I'm an author and a reader. And a wife and a mom and a daughter and a friend and a procrastinator and a cake fanatic and a tea addict ...
When I was eleven, I wrote my first “grown up” short story. A college girl meets a cute, slightly older guy at an ice cream shop in New York City (okay, it wasn’t completely grown up) and, as you might have guessed, sparks fly! There’s witty banter, an unexpected kiss, and a good-bye (since they’re both due other places after their midday sugar infusion). But lo and behold, Cute Older Guy turns out to be College Girl’s professor! It was, although I didn’t know it then, my first romance. (Or at least the beginning of one.) Complete with meet-cute and built-in conflict!

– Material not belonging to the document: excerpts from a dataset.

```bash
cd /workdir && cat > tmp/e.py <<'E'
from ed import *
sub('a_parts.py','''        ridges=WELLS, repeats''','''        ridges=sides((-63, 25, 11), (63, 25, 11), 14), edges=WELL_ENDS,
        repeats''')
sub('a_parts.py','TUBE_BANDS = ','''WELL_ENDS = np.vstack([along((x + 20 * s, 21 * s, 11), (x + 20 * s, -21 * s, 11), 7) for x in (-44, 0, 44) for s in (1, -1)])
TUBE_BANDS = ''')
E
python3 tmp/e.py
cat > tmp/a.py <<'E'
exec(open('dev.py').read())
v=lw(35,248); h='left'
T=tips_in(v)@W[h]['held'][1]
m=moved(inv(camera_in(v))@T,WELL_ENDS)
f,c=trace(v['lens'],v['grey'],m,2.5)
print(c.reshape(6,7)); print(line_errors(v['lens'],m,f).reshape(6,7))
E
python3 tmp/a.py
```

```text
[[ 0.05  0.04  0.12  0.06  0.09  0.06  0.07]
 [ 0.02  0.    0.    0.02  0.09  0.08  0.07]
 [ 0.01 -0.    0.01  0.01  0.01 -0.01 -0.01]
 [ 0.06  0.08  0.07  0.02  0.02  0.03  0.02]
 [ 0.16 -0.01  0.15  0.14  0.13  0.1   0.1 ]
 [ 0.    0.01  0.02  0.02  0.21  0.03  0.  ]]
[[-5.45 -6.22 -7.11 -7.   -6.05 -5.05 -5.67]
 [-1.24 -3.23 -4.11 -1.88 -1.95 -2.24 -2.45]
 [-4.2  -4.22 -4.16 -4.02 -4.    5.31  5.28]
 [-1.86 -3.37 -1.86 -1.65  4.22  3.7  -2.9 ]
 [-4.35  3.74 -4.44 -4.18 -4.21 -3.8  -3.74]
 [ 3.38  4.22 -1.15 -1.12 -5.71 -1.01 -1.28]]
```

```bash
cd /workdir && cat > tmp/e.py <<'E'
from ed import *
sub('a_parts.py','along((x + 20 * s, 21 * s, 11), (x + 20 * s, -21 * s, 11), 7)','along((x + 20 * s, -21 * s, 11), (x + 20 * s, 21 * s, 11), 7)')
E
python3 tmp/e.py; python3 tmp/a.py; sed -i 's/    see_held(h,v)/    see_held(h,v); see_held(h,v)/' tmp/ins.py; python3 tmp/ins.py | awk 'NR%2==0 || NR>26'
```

I didn’t write romance again for a long time after that (unless you count the bizarre short stories my best friend and I wrote featuring ourselves and the boys we liked in middle school), and I didn’t read much of it outside of young adult stuff. I was, of course, going to write the Great American Novel, probably before I was out of high school. (I was also going to move to New York and live in the Dakota. On my good looks and charm, I guess.)Even when that didn’t pan out quite the way I’d planned–shocker!–I didn’t give up. I was always writing something, whether it was tortured adolescent poetry, short stories, the beginnings of novels, or articles.
My talent was finally recognized at a local uburban newspaper –where I wrote thoughtful and highly underrated feature stories on the long-running square dancing group, the newest Eagle Scout candidates, and local authors who had finally Hit It Big.
Along the way, I’d married my husband, and given birth to our oldest son, Jake. For a while, I was consumed with visions of myself as the ultimate earth mother, making wholesome organic meals every night to nurture our baby, after days spent teaching him at least one additional language, making representations of famous statues out of homemade play dough for his educational benefit, and sewing his clothes myself to make sure everything that touched his tender skin was soft, breathable, and, of course, really, really cute. (That may have been during the most serious stage of sleep deprivation.)
So I started work part-time at Kensington Publishing, where I was an editorial girl-of-all-tasks. I opened mail, I sent out galleys and covers to authors, and I filed, but I also got to read manuscripts. And I rediscovered romance.
Which had changed during my years away from it! While I was busy elsewhere, romance had flung open the bedroom door and invited readers in. The genre had expanded to include screwball comedy and heart-pounding action and ghosts, among other things. I was surprised — and pleased. Pleased to be working for a house who published so much of it, for one, and even more pleased to discover that I really liked writing it.
After a few detours into ghostwriting and young adult fiction, I’m very much at home writing romance now. (And yes, I write romance at home. Nice, how that turned out.) “Home” is also beautiful Central New York, where my three children, my very patient husband, and our overweight dog Lucy let me hang around and grumble about deadlines while they make sure I remember to eat something other than cheese doodles.